Evidence for an overlapping role of clock and npas2 transcription factors in liver circadian oscillators

The mechanisms underlying the circadian control of gene expression in peripheral tissues, and influencing many biological pathways, are poorly defined. Factor VII (FVII), the protease triggering blood coagulation, represents a valuable model to address this issue in liver since its plasma levels oscillate in a circadian manner and its promoter contains E-boxes, putative DNA-binding sites for CLOCK:BMAL1 and NPAS2:BMAL1 heterodimers and hallmarks of circadian regulation. Peaks of FVII mRNA levels in liver of wild type mice preceded those in plasma, to indicate a transcriptional regulation, and were abolished in Clock-/-;Npas2-/- mice, thus demonstrating a role for CLOCK and NPAS2 circadian transcription factors.
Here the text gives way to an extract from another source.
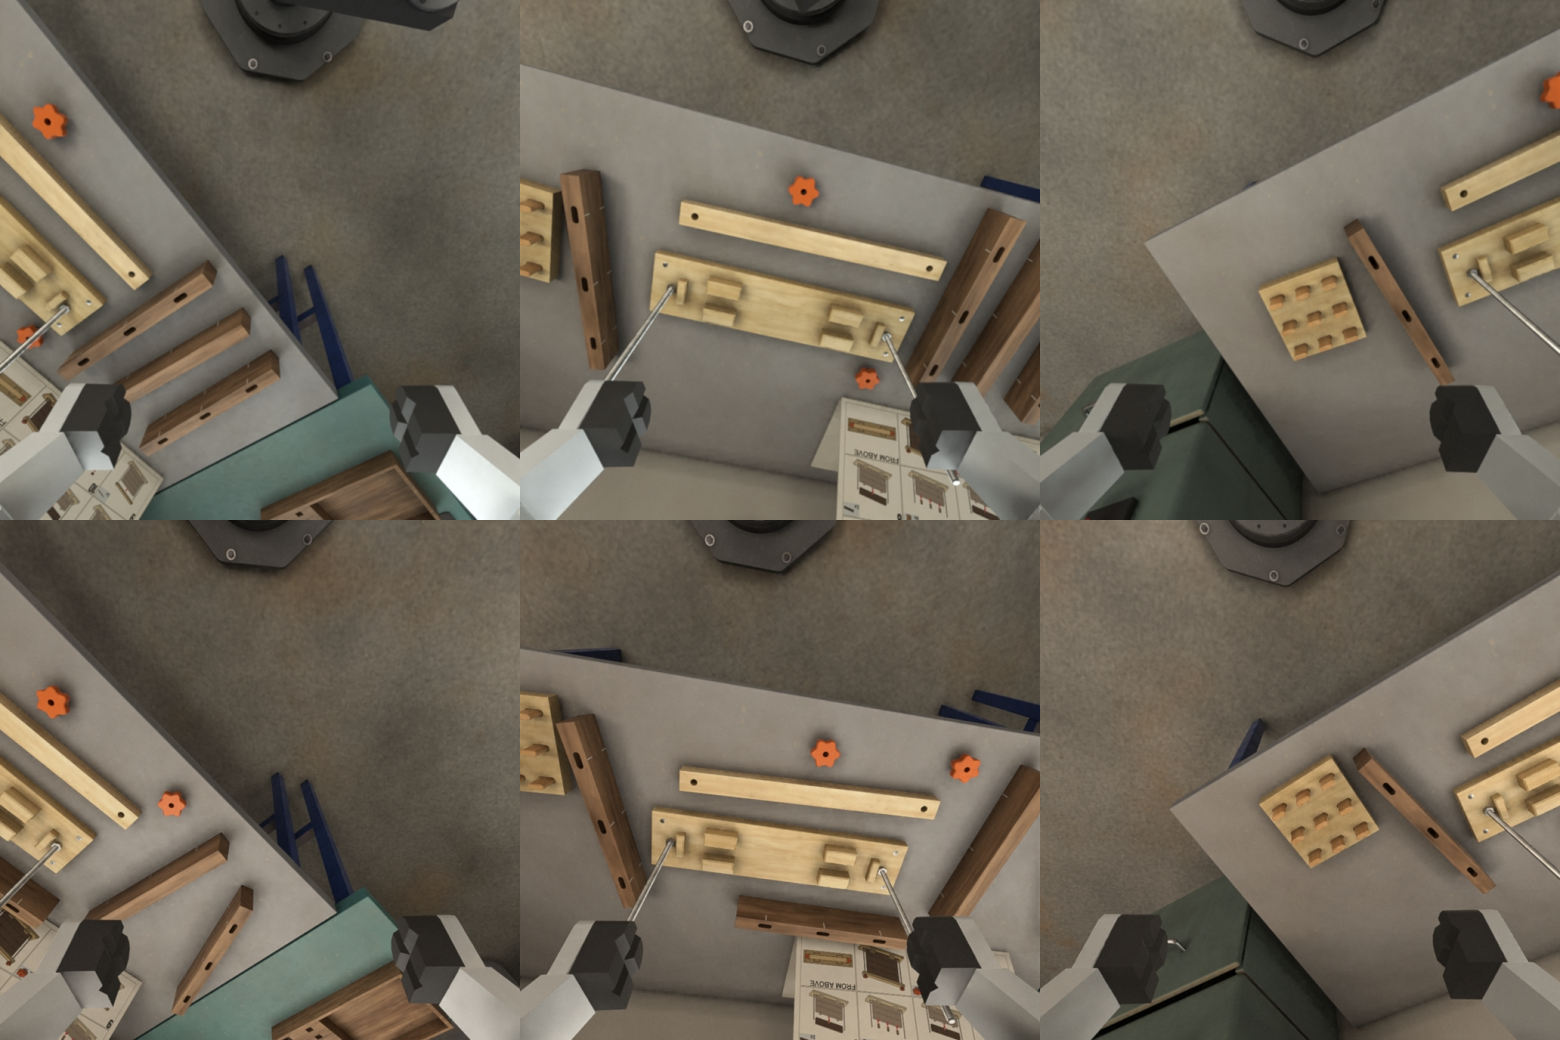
The investigation in Npas2-/- and ClockD19/D19 mice, which express functionally defective heterodimers, revealed robust rhythms of FVII expression in both animal models, suggesting a redundant role for NPAS2 and CLOCK. The molecular bases of these observations were established through reporter gene assays. FVII transactivation activity of the NPAS2:BMAL1 and CLOCK:BMAL1 heterodimers resulted to be i) comparable (4-fold increase), ii) dampened by the negative circadian regulators PER2 and CRY1, and iii) abolished upon E-box mutagenesis. Our data provide the first evidence in peripheral oscillators for an overlapping role of CLOCK and NPAS2 in the regulation of circadian controlled genes.